ODBC
ODBC stands for Open Database Connectivity, the industry standard for database C APIs.
Most databases ship with ODBC drivers, so chances are high that you can use one of these drivers together with a Python ODBC interface to connect your Python application with any database on the market.
Since all ODBC Python interfaces need ODBC drivers to connect to the databases, we're hosting a list of ODBC drivers on a separate page.
DB API 2.0 Drivers
mxODBC
- URL
- License
- eGenix Commercial License 1.3.0
- Platforms
- Windows, Unix, Mac OS X, FreeBSD, Solaris, AIX, other platforms on request
- Python versions
- 2.4 - 2.7
Commercially supported fully DB-API 2.0 compliant ODBC database interface from eGenix.com; actively maintained since 1997.
mxODBC comes with full support for stored procedures, multiple result sets, Unicode, a common interface on all platforms and many other useful features.
Supports Windows, Mac OS X, iODBC, unixODBC and DataDirect ODBC driver managers. Is known to work with these ODBC drivers: MS SQL Server Native Client, MS SQL Server ODBC Driver, FreeTDS ODBC Driver, Oracle Instant Client ODBC Driver, IBM DB2 ODBC Driver, Sybase ASE ODBC Driver, Netezza ODBC Driver, Teradata ODBC Driver, PostgreSQL ODBC Driver, MySQL ODBC Driver, .MaxDB ODBC Driver as well as the ODBC driver sets of EasySoft, DataDirect, OpenLink, Actual Technologies.
pyodbc
- URL
- Documentation
- License
- MIT
- Platforms
- Windows, Linux, MacOS X, FreeBSD, Solaris, Any (source provided)
- Python versions
- 2.7 - 3.6
Actively maintained Open Source project.
Precompiled binary wheels are available for Windows and macOS for Python 2.7 and 3.4+, installable using pip install pyodbc. RedHat Enterprise Linux, Centos, and Fedora have precompiled RPMs available in their Extras repositories.
turbodbc
- URL
- License
- MIT
- Platforms
- Linux, OSX (Mac OS), Windows; all platforms 64-bit
- Python versions
- 2.7, 3.4, 3.5, 3.6 (tested versions, other versions may work as well)
Actively maintained Open Source project.
Turbodbc offers turbocharged database access for data scientists. It heavily relies on buffered I/O for maximum performance, and comes with built-in (optional) NumPy support.
ceODBC
- URL
- License
- Platforms
- Windows
- Python versions
mxODBC Connect
- URL
- License
- eGenix Commercial License 1.3.0
- Platforms
- Client: all Python platforms; Server: Windows, Linux
- Python versions
- 2.5 - 2.7
mxODBC Connect is a commercial client-server product that allows connecting Python to ODBC compatible databases running on remote servers without requiring an ODBC driver on the client side. The product uses mxODBC on the server side and provides a highly portable Python library for the client side.
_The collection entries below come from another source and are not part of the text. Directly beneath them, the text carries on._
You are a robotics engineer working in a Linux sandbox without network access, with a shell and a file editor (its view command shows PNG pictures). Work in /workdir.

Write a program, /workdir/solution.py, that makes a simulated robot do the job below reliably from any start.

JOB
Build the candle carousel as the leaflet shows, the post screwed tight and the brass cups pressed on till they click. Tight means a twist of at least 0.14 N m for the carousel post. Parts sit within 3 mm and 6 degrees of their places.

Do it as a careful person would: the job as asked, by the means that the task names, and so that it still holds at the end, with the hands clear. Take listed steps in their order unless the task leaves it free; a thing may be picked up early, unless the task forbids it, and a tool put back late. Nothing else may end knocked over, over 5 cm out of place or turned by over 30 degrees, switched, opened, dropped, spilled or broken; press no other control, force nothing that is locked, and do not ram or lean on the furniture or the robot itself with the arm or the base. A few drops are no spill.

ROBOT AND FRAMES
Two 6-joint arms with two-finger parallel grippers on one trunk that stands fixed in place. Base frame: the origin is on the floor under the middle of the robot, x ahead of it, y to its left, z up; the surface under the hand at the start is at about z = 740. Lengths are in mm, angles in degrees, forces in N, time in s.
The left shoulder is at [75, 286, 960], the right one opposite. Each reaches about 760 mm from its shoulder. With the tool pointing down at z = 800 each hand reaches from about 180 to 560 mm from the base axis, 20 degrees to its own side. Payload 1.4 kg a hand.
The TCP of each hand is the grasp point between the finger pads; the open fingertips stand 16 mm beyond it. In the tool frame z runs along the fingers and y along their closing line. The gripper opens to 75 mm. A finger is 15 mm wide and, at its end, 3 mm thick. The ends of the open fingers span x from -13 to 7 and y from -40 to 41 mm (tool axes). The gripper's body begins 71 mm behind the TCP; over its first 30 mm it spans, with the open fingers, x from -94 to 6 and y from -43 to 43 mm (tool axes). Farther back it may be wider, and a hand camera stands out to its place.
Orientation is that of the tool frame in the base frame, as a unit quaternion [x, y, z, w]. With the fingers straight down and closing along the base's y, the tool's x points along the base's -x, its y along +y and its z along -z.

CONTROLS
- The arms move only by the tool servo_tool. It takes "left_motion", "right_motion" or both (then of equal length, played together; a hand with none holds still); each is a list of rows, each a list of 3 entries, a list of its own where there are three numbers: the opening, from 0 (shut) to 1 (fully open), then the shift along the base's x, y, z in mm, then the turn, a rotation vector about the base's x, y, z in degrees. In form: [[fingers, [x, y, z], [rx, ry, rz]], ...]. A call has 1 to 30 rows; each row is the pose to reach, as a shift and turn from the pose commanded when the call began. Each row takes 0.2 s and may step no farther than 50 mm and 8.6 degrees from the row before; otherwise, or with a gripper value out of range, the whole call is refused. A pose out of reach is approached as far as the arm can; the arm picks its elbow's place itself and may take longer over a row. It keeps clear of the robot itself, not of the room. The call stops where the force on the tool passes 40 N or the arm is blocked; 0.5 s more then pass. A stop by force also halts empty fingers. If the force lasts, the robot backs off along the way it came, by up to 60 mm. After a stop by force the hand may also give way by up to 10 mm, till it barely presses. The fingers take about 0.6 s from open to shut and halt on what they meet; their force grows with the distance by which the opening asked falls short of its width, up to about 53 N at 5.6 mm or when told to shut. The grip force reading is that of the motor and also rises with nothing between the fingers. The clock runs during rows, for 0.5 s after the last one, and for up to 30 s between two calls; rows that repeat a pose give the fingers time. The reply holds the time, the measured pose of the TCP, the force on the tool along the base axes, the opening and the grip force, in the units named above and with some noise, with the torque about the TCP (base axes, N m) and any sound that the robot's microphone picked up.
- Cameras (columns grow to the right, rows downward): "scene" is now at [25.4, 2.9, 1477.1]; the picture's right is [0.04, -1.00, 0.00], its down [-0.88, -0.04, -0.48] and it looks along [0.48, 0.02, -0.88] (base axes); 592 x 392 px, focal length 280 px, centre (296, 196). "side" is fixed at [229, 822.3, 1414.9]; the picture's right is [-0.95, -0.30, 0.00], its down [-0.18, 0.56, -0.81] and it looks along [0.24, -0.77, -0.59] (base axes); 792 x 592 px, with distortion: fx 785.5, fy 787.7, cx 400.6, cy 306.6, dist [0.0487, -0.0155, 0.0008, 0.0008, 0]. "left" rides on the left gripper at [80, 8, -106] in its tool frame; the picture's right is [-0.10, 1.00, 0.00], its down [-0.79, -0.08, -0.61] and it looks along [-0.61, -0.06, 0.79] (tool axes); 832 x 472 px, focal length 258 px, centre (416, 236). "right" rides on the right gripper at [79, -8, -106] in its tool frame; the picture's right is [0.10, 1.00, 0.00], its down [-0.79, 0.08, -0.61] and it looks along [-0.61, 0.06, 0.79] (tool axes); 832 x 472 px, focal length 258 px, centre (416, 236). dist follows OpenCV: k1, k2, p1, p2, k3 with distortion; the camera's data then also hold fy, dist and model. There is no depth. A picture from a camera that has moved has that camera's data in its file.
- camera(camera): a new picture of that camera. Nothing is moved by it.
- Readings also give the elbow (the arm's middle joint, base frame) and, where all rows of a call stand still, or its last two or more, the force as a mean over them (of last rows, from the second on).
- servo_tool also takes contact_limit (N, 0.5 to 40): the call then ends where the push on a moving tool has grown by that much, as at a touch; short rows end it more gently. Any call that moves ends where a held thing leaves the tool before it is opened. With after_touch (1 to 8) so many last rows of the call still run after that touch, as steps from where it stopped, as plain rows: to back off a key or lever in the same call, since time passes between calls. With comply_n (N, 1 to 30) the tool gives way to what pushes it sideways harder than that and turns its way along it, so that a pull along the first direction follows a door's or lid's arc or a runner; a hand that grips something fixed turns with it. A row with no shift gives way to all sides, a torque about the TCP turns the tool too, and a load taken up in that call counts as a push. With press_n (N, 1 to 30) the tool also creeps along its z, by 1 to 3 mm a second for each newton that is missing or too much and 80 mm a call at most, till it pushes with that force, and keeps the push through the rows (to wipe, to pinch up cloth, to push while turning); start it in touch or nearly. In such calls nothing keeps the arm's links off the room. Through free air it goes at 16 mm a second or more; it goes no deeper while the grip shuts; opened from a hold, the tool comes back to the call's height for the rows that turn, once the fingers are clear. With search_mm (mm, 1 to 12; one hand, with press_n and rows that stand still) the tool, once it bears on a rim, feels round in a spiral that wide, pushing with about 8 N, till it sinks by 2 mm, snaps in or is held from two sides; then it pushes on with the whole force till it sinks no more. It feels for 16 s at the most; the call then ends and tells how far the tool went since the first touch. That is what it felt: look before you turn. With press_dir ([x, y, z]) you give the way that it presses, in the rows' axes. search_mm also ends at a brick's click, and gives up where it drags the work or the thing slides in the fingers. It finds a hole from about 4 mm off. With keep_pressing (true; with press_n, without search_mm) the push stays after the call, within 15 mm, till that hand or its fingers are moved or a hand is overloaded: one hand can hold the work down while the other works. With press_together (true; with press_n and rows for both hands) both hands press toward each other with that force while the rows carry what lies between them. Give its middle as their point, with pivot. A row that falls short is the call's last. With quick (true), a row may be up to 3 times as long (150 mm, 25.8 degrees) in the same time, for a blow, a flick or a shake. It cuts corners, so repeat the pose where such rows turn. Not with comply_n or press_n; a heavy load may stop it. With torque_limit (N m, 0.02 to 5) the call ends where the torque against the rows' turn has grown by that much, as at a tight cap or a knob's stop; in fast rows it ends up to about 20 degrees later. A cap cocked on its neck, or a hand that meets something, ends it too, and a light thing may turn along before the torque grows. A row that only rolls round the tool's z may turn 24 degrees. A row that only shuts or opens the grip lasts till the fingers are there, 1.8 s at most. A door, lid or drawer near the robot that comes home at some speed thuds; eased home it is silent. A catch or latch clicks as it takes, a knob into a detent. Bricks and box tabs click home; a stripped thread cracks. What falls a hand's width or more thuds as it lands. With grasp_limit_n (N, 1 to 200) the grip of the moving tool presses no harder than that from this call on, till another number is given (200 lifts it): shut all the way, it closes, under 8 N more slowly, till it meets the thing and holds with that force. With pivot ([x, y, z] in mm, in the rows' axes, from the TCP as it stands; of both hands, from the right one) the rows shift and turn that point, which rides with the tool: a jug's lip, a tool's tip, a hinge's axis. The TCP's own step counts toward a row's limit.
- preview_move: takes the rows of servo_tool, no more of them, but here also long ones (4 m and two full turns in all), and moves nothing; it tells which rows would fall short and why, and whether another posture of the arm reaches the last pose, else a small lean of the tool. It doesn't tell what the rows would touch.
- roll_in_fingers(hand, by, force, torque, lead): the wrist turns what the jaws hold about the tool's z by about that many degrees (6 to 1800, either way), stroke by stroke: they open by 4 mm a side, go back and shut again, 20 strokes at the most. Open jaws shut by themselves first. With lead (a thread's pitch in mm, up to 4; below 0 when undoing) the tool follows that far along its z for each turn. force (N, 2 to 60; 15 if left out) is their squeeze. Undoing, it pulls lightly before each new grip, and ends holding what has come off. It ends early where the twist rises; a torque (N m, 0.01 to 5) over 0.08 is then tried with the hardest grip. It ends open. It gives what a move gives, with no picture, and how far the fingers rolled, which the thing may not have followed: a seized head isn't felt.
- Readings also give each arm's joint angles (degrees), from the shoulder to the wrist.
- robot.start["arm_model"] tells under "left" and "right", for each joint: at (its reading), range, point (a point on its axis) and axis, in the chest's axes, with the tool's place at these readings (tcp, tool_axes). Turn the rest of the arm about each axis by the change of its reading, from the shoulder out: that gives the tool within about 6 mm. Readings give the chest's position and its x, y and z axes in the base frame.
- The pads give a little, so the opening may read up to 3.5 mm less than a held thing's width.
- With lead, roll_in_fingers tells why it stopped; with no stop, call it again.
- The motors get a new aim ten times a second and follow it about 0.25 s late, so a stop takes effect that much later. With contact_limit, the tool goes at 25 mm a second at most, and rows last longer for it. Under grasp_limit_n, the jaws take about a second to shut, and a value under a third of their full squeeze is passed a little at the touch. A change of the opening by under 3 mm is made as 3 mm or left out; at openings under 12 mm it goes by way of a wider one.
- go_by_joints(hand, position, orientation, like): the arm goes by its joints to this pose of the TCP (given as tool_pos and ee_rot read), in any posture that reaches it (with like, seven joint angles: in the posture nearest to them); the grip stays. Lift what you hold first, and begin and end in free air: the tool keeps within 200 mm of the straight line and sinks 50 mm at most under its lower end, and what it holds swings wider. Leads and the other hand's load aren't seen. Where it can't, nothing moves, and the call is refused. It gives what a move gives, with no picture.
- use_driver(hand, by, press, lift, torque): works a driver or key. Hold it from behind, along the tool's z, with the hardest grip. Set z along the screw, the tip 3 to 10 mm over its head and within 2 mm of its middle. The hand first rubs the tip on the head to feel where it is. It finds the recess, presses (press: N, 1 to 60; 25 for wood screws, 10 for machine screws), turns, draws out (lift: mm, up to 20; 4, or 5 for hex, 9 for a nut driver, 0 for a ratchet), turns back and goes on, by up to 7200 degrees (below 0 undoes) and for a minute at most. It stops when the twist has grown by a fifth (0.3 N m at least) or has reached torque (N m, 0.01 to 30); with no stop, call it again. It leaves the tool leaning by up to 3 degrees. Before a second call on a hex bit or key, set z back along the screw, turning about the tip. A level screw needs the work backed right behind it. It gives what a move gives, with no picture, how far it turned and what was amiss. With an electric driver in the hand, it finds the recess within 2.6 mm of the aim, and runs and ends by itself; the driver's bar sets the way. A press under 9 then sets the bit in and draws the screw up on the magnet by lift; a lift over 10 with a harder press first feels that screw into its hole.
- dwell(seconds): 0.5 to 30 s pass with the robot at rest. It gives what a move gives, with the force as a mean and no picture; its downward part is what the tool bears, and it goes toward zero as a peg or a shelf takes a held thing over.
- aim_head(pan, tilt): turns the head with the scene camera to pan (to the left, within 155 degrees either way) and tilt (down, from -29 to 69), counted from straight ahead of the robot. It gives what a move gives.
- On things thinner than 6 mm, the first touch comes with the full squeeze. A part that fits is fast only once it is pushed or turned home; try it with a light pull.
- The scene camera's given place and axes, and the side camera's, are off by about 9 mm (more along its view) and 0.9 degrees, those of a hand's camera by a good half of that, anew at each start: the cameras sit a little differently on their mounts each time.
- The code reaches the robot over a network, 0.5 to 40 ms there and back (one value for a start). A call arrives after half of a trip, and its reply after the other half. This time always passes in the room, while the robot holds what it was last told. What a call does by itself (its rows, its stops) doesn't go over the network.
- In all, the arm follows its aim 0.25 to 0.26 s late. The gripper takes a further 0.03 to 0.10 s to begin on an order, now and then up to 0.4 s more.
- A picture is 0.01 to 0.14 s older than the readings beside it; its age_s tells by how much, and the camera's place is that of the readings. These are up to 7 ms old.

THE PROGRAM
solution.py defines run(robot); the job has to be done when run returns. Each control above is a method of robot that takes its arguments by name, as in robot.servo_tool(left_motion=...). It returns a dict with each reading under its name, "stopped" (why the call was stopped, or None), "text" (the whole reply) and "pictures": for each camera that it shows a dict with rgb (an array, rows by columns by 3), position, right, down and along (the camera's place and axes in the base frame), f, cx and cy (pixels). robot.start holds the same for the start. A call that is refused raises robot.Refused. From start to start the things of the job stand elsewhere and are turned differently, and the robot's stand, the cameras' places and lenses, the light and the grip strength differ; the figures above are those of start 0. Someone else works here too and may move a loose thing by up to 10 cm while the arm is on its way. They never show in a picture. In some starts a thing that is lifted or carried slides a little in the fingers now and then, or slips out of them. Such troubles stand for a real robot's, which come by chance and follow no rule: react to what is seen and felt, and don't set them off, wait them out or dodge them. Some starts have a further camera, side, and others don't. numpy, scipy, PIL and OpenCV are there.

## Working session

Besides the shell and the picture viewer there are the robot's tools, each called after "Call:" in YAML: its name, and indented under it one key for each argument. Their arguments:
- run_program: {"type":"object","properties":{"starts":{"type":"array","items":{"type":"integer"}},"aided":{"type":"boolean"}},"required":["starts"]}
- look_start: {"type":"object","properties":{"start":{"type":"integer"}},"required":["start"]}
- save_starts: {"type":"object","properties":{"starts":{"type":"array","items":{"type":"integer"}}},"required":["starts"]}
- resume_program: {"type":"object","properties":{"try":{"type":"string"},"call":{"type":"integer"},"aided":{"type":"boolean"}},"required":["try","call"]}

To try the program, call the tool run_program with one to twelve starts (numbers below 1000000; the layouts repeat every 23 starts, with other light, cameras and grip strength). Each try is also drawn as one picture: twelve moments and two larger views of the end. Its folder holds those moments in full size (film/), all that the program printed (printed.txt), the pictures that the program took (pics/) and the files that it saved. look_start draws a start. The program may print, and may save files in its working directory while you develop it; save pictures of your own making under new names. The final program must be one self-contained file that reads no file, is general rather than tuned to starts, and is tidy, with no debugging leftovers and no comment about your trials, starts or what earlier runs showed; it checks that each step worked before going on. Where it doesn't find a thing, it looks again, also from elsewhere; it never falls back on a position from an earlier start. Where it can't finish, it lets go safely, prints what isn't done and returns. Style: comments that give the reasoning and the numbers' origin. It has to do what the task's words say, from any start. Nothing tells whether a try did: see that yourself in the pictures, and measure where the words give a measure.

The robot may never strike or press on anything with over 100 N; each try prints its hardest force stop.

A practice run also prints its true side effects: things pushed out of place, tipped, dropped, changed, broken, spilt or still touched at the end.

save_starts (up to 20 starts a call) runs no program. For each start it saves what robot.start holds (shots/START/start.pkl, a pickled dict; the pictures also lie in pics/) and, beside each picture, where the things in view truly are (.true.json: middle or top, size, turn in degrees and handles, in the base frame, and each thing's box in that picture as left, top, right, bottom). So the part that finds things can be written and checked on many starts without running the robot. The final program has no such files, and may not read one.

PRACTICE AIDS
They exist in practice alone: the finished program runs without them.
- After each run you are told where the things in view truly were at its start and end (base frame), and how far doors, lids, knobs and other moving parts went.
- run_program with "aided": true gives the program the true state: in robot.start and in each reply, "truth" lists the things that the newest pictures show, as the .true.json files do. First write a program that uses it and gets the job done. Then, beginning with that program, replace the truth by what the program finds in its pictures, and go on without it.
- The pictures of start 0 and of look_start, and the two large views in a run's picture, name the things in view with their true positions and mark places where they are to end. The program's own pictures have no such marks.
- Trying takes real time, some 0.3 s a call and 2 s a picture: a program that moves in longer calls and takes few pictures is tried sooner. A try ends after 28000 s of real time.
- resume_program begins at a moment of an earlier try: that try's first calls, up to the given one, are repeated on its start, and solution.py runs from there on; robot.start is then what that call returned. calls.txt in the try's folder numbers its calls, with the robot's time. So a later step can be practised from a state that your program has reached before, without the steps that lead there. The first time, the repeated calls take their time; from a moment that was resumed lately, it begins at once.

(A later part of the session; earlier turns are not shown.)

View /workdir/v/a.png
As such it supports all database backend that mxODBC supports, but allows connecting to these from many different Python-supported platforms.
mxODBC Connect supports asynchronous query execution via the popular gevent package, provides secure certificate based authentication, SSL encrypted database connections, comes with full support for stored procedures, multiple result sets, Unicode, a common interface on all platforms and implements many other useful features.
For ODBC drivers supported on the server side, please see the mxODBC entry.
ODBTPAPI
- URL
- License
- Platforms
- Python versions
PyPyODBC (Pure Python)
- URL
- License
- MIT
- Platforms
- Windows, Linux
- Python versions
- 2.4 - 3.3
A Hello World script of pypyodbc database programing
Built-in Access MDB file creation and compression functions on Windows.
A DBI 2.0 SQLAlchemy enabler driver for IronPython And PyPy
One pure Python script, runs on CPython / IronPython / PyPy , Version 2.4 / 2.5 / 2.6 / 2.7 / 3.2 / 3.3, Win / Linux , 32 / 64 bit.
Almost totally same usage as pyodbc ( can be seen as a re-implementation of pyodbc in pure Python ).
Simple - the whole module is implemented in a single python script with less than 3000 lines.
DB API 1.0 Drivers
win32 odbc module (part of pywin32 package)
- URL
- License
- PSF and others
- platforms
- Windows
- Python versions
- 2.3 - 3.2
This interface is rather old, mostly unmaintained and only provides an DB-API 1.0 interface, but listed here since it started the Python DB-API specification development back in 1996.